The latest news boosted the dollar against the yen in New York trade after it sank earlier in the week as traders sought out the relative safety of the Japanese unit.

The dollar bought 102.21 yen, compared with 102.24 yen late in New York but well up from the 101.74 yen in Asia earlier Tuesday.

The euro fetched $1.3735 and 140.36 yen against $1.3740 and 140.49 yen.

China's National People's Congress, the nation's rubber-stamp legislature, began its annual meeting Wednesday with Premier Li Keqiang saying the government was targeting 7.5 growth in 2014, unchanged from last year.

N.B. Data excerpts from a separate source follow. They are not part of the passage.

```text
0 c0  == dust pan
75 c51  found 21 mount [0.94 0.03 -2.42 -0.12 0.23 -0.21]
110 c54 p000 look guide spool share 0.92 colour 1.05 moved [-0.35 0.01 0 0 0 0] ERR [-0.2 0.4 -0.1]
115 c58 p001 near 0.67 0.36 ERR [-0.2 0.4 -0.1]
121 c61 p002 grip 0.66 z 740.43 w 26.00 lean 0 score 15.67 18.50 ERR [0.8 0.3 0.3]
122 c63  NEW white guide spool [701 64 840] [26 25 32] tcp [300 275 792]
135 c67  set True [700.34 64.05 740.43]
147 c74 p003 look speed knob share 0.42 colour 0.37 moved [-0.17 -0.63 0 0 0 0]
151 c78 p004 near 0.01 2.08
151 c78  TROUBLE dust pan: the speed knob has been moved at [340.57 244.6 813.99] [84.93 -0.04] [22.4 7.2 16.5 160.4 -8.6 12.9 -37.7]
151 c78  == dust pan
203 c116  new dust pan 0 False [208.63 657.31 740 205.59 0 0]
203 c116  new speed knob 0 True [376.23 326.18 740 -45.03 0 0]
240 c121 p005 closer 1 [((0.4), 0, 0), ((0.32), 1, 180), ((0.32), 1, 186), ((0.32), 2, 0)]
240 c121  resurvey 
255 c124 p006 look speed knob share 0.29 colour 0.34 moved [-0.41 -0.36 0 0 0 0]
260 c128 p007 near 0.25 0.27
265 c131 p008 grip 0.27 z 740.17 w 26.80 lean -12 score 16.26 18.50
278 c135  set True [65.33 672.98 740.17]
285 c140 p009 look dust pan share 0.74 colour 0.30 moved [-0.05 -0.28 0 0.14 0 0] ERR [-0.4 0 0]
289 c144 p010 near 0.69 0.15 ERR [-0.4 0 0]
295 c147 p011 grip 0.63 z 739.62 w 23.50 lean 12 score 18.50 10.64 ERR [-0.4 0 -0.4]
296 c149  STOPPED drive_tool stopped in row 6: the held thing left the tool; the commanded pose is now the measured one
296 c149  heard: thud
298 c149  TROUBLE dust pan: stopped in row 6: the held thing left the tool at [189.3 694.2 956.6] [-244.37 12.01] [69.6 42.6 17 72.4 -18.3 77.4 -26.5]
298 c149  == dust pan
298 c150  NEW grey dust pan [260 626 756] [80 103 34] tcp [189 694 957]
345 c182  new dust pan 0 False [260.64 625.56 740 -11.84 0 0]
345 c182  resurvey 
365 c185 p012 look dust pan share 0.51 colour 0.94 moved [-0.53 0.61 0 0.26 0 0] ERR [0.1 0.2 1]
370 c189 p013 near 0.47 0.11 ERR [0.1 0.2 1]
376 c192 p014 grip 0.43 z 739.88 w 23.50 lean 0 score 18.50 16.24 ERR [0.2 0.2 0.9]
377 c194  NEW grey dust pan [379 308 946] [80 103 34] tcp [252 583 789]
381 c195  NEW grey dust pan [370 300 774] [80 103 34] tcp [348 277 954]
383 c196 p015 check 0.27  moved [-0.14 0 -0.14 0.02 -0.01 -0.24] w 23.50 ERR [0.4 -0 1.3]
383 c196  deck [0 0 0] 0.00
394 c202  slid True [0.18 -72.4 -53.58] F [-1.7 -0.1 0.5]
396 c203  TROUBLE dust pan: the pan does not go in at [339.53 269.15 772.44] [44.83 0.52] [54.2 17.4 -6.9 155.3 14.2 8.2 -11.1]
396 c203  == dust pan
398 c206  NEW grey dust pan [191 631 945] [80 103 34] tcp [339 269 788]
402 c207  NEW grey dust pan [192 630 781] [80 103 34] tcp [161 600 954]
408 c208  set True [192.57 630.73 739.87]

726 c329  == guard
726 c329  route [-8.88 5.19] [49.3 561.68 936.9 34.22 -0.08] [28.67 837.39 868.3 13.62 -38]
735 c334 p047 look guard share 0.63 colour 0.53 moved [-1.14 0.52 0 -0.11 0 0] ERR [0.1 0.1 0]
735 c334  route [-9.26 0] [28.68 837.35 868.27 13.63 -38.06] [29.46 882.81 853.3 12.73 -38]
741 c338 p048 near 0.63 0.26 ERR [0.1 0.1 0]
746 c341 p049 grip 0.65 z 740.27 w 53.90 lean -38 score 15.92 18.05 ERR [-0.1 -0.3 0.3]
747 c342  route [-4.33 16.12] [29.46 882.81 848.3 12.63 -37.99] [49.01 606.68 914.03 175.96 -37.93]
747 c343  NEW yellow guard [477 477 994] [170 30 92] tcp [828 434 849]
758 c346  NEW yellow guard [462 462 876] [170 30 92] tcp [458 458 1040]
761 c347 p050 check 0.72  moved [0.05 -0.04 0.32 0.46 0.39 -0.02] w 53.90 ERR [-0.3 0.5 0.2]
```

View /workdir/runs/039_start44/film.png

The figure is below the 7.7 percent seen in 2013 and 2012 -- which was the worst rate of growth since 1999.

The economic growth estimate figure is closely watched by analysts for insight into the leadership's thinking about the economy and how they expect it to perform.

The "around 7.5 percent" goal came after soft recent economic data, with a key manufacturing index slipping to an eight-month low in February. Analysts are keeping an eye on the meeting, hoping for a fresh set of policies aimed at fuelling growth in the Asian economic giant.

Shares in Sydney rallied after official data showed Australia's economy expanded 0.8 percent quarter on quarter in the last three months of 2013, higher than the 0.7 percent forecast thanks to a pick-up in exports.

The figures add to indications in Australia that the country is at an upwards turning point, as they came despite weakness in major market China and turmoil in the domestic manufacturing sector.

The Australian dollar rose to 89.92 US cents in response to the news from Tuesday's close of 89.31 US cents.

Oil prices were mixed. New York's main contract, West Texas Intermediate for April delivery, gained three cents to $103.36 in early Asian trading, while Brent North Sea crude for April eased 13 cents to $109.17.

Gold fetched $1 336.60 an ounce at 02:30 GMT compared with $1 337.11 late on Tuesday.